Она поселилась в Нижнем, мгновенно полюбив этот чудный
провинциально-столичный город, и чувствовала себя как дома и в нем, и в тихой
квартире на первом этаже симпатичной «хрущевки» из красного кирпича, стоявшей в
тихом, тенистом дворике. Потом появился Валентин…

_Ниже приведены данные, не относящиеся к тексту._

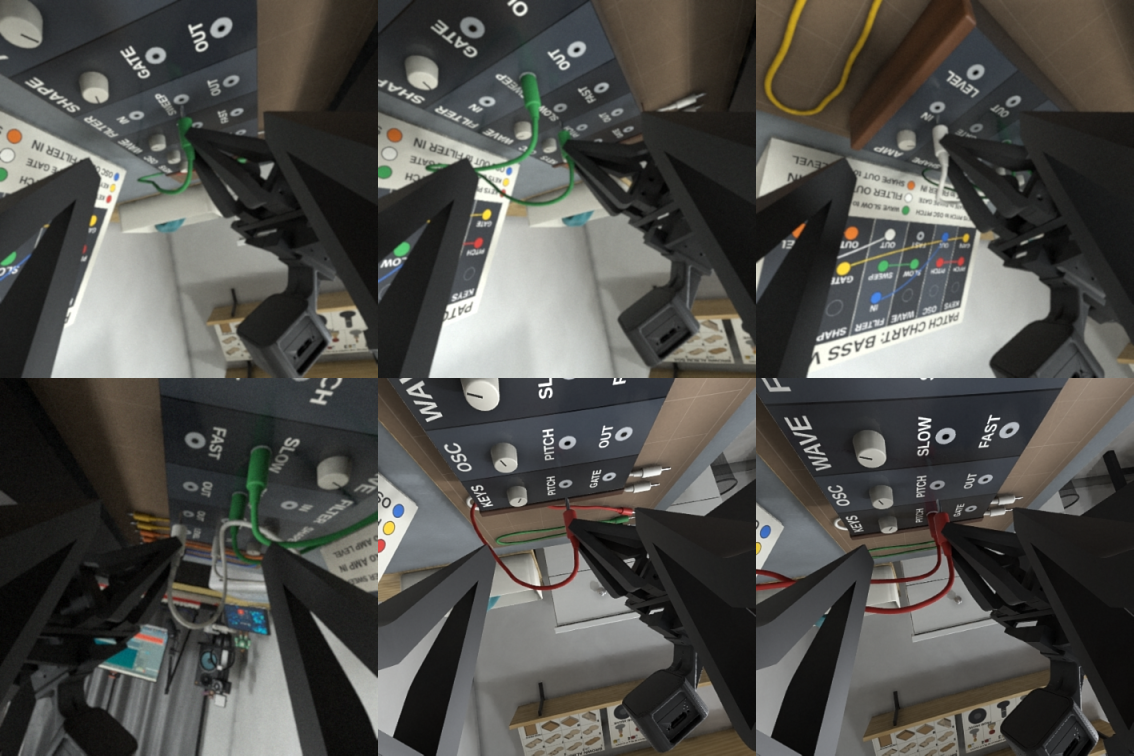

Теперь Валентин исчез. А вдобавок Тина поняла, что ей
страшно возвращаться домой…
Но куда, в самом деле, податься? Больше идти некуда. Разве
что в «Макдоналдс»… но Виталия давным-давно и след небось простыл. Да и
забираться снова в какой-нибудь автобус, троллейбус, «маршрутку» (!!!) – нет,
уж только не это!
Поэтому она собрала остатки сил и побрела от областной
«Скорой помощи» через Ковалиху на Провиантскую улицу, а потом – на свою
Ижорскую, которая еще утром была родной и любимой, а теперь чудилась
исполненной опасных и зловещих теней.
Тина не сдержала сдавленного крика, когда одна из таких
теней вдруг отделилась от скамейки, стоящей возле ее подъезда, и встревоженным
голосом произнесла:
– Ну наконец-то. Я уж тут в розыск собрался подавать,
честное слово!
Тень говорила мужским голосом, имела широкие плечи, а свет
фонаря играл на ее тщательно причесанных рыжеватых волосах. В руках тени
шелестел целлофаном букет и шуршал пакет, в котором вырисовывались очертания
каких-то коробок.
Бояться нечего – это же Виталий!
– Привет, – выговорила Тина, едва управляясь с прыгающими
губами. – Извините, я… у меня тут…
Вдруг ее шатнуло так, что она непременно упала бы, если бы
Виталий, отшвырнув свое имущество, не подхватил ее.
– Что? Что такое? На тебя напали, что ли? Говори же! – Он
сильно встряхнул ее, и боль снова запульсировала в висках.
– Ох, тише… – простонала Тина. – У меня, наверное, и правда
сотрясение мозга. Я в аварию попала, «маршрутка» перевернулась. Так что
извините за опоздание.
– В аварию?! – недоверчиво качнул головой Виталий. – А я
тебя на площади ждал часа два, потом звонил из всех автоматов, всю топографию
двора наизусть выучил. Так и знал, так и чувствовал, что с тобой какая-то беда!
Ну, пошли. Я тебя домой отведу.
Тина с облегчением повисла на его руке.